Obi-Wan awoke to a sharp pain in his back.
'What?' Obi-Wan thought. Something stabbed into his back again. 'What in Sith is that?'
Obi-Wan moved to his left a little and the sharp pain stopped. He lifted the covers up slightly and saw that this pointy thing was actually Anakin's toe. He tutted and moved down to get back to sleep. But then a fist landed on his lip.
"Anakin!" Obi-Wan shouted aloud but there was no reply as Anakin was obviously a deep sleeper.
Then he was elbowed in the shoulder. Obi-Wan pushed his apprentice to the left and decided he would try and go back to sleep. But then he was bombarded with fists, toes, nails and any other part of Anakin that would harm him.
"For Sith's sake!" Obi-Wan swore as he felt tears of frustration well up in his eyes. He would have to harm Anakin somehow. So he punched his apprentice's back and pushed him even further to the left.
'There! That should do it.' Obi-Wan thought as he slid under the covers again
And then he was stabbed by Anakin's toe again. The tears flowed from Obi-Wan's eyes.
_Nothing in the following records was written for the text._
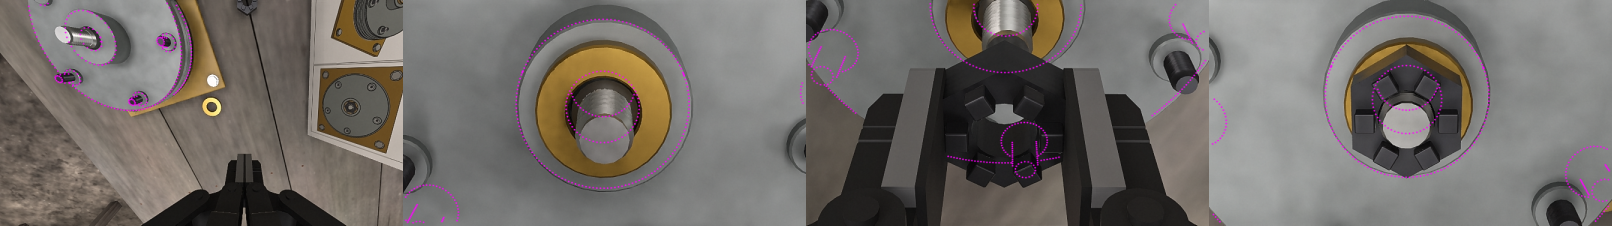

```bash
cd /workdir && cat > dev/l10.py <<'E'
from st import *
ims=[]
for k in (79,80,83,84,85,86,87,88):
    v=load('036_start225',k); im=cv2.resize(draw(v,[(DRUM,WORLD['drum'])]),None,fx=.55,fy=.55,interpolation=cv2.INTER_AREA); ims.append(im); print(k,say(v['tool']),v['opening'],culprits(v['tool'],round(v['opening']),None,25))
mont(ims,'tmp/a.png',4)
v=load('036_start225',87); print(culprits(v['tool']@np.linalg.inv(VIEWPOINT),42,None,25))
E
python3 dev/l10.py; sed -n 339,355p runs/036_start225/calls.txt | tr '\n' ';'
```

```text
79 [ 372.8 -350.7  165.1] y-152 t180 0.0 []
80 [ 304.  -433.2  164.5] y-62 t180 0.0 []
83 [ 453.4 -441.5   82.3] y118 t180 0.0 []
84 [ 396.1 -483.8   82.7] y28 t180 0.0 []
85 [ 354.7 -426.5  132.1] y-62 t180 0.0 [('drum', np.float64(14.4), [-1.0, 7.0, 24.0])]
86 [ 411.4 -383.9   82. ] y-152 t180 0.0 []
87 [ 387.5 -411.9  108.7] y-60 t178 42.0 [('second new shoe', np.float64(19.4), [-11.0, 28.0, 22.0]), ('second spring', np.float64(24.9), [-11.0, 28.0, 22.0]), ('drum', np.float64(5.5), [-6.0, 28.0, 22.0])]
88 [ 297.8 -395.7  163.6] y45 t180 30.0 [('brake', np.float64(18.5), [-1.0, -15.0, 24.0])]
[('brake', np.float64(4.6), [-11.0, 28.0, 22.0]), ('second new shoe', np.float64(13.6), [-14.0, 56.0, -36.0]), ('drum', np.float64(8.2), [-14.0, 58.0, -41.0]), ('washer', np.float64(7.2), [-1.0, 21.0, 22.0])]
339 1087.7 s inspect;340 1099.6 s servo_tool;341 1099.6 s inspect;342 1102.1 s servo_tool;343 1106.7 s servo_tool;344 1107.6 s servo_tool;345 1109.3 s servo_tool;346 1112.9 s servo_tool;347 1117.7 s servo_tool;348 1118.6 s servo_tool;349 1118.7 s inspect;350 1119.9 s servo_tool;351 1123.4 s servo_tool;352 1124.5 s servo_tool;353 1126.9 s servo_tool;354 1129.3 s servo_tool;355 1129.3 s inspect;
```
'That's it!' Obi-Wan thought as he wiped his eyes with his hands, and then took Anakin by the shoulders. He shook his apprentice as strongly as he could until Anakin finally opened his eyes in a dazed shock.
"Eh? Was that, was that, an earthquake?" He asked only half-awake. Obi-Wan took his hands off Anakin's shoulder. Anakin then realised his shoulder was wet. His eyes widened then he jumped out of the bed faster than Obi-Wan thought was physically possible. He looked like he was about to throw up.
"Where's the shower? Oh Force where's the shower?" he said as dashed out of the room.
Obi-Wan didn't understand. It was only his tears. It wasn't like he had –
'Oh Force!' Obi-Wan thought as he jumped out of the bed and ran after Anakin.
"No you idiot! It's only tears! Not pee! It's just my fricking tears! Anakin! ANAKIN!"